For purposes of this letter, we have assumed the authenticity of all documents submitted to us as originals, the conformity to the originals of all documents submitted to us as copies and the authenticity of the originals submitted to us as copies. We have also assumed the genuineness of the signatures of persons signing all documents in connection with which this opinion is rendered, the authority of such persons signing on behalf of the parties thereto other than the Company, and the due authorization, execution and delivery of all documents by the parties thereto other than the Company. As to any facts material to the opinions expressed herein which we have not independently established or verified, we have relied upon statements and representations of officers and other representatives of the Company and others.

 

Subject to the assumptions, qualifications and limitations identified in this letter, we advise you that, in our opinion, provided that (a) the Underwriting Agreement shall have been executed and delivered by the Company and the Underwriters, (b) the Warrant Agreement shall have been executed and delivered by the Company and the Warrant Agent, (c) the Warrants shall have been executed and delivered by the upon payment of the agreed upon consideration therefor, (d) the Registration Statement shall have become effective pursuant to the provisions of the Securities Act, (e) appropriate corporate action shall have been taken to authorize the issuance and sale of such shares of Common Stock, (f) a prospectus with respect to the Common Stock shall have been filed (or transmitted for filing) with the Commission pursuant to Rule 424(b) of the Securities Act, (g) any legally required consents, approvals, authorizations and other orders of the Commission and any other regulatory authorities shall have been obtained and (h) the New Charter shall have been filed with the Secretary of State of the State of Delaware:

 

1.            The Units will, upon delivery thereof and payment therefor by the Underwriters in accordance with the Underwriting Agreement, constitute valid and binding obligations of the Company, enforceable against the Company in accordance with their terms under the laws of the State of New York.

 

2.            The shares of Common Stock included in the Units will, upon delivery thereof and payment for the Units by the Underwriters in accordance with the Underwriting Agreement, and the shares of Common Stock issuable upon the exercise of the Warrants will, upon exercise of the Warrants and payment of the applicable exercise price in accordance with the Warrant Agreement, be validly issued, fully paid and nonassessable.

 

3.            The Warrants included in the Units will, upon delivery thereof and payment for the Units by the Underwriters in accordance with the Underwriting Agreement, constitute valid and binding obligations of the Company, enforceable against the Company in accordance with their terms under the laws of the State of New York.

 

Our opinions expressed above are subject to the qualifications that we express no opinion as to the applicability of, compliance with, or effect of (i) any bankruptcy, insolvency, reorganization, fraudulent transfer, fraudulent conveyance, moratorium or other similar law or judicially developed doctrine in this area (such as substantive consolidation or equitable subordination) affecting the enforcement of creditors’ rights generally, (ii) general principles of equity (regardless of whether enforcement is considered in a proceeding in equity or at law), (iii) an implied covenant of good faith and fair dealing, (iv) public policy considerations which may limit the rights of parties to obtain certain remedies, (v) any requirement that a claim with respect to any security denominated in other than U.S. dollars (or a judgment denominated in other than U.S. dollars in respect of such claim) be converted into U.S. dollars at a rate of exchange prevailing on a date determined in accordance with applicable law, (vi) governmental authority to limit, delay or prohibit the making of payments outside of the United States or in a foreign currency or currency unit and (vii) any laws except the laws of the State of New York and the General Corporation Law of the State of Delaware.

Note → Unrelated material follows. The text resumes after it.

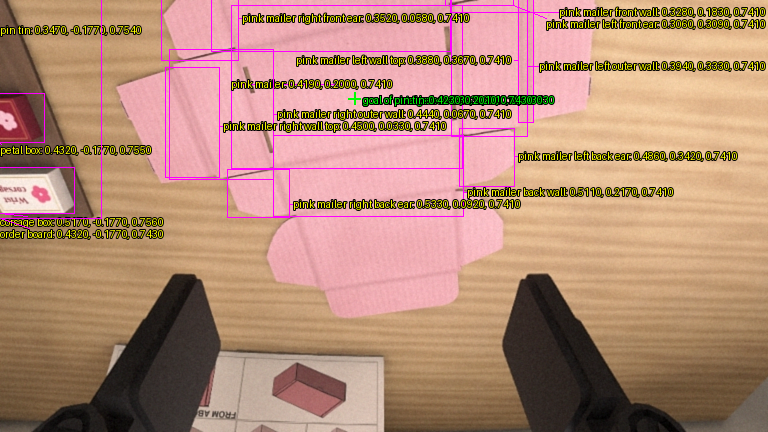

In addition, we do not express any opinion with respect to the enforceability of any provision contained in any agreements relating to any indemnification, contribution, non-reliance, exculpation, release, limitation or exclusion of remedies, waiver or other provisions having similar effect that may be contrary to public policy or violative of federal or state securities laws, rules or regulations, or to the extent any such provision purports to, or has the effect of, waiving or altering any statute of limitations. We advise you that issues addressed by this letter may be governed in whole or in part by other laws, but we express no opinion as to whether any relevant difference exists between the laws upon which our opinions are based and any other laws which may actually govern.

 

 

 

 

This opinion is furnished to you in connection with the filing of the Registration Statement and is not to be used, circulated, quoted or otherwise relied upon for any other purposes.

 

Our opinions expressed above is limited to New York and the Delaware General Corporation Law. We do not express any opinion concerning any other laws. To the extent that any opinion relates to the enforceability of the choice of New York law and choice of New York forum provisions contained in the Units or the Warrant Agreement, the opinions stated herein are subject to the qualification that such enforceability may be subject to, in each case, (i) the exceptions and limitations in New York General Obligations Law sections 5-1401 and 5-1402 and (ii) principles of comity and constitutionality. This opinion is given as of the date hereof, and we assume no obligation to advise you of changes that may hereafter be brought to our attention.

 

We do not find it necessary for the purposes of this opinion, and accordingly we do not purport to cover herein, the application of the securities or “Blue Sky” laws of the various states to the issuance of the Units and the Warrants and shares of Common Stock included in the Units.

 

We hereby consent to the filing of this opinion with the Commission as an exhibit to the Registration Statement. We also consent to the reference to our firm under the heading “Legal Matters” in the Registration Statement. In giving this consent, we do not thereby admit that we are included in the category of persons whose consent is required under Section 7 of the Securities Act or the rules and regulations of the Commission.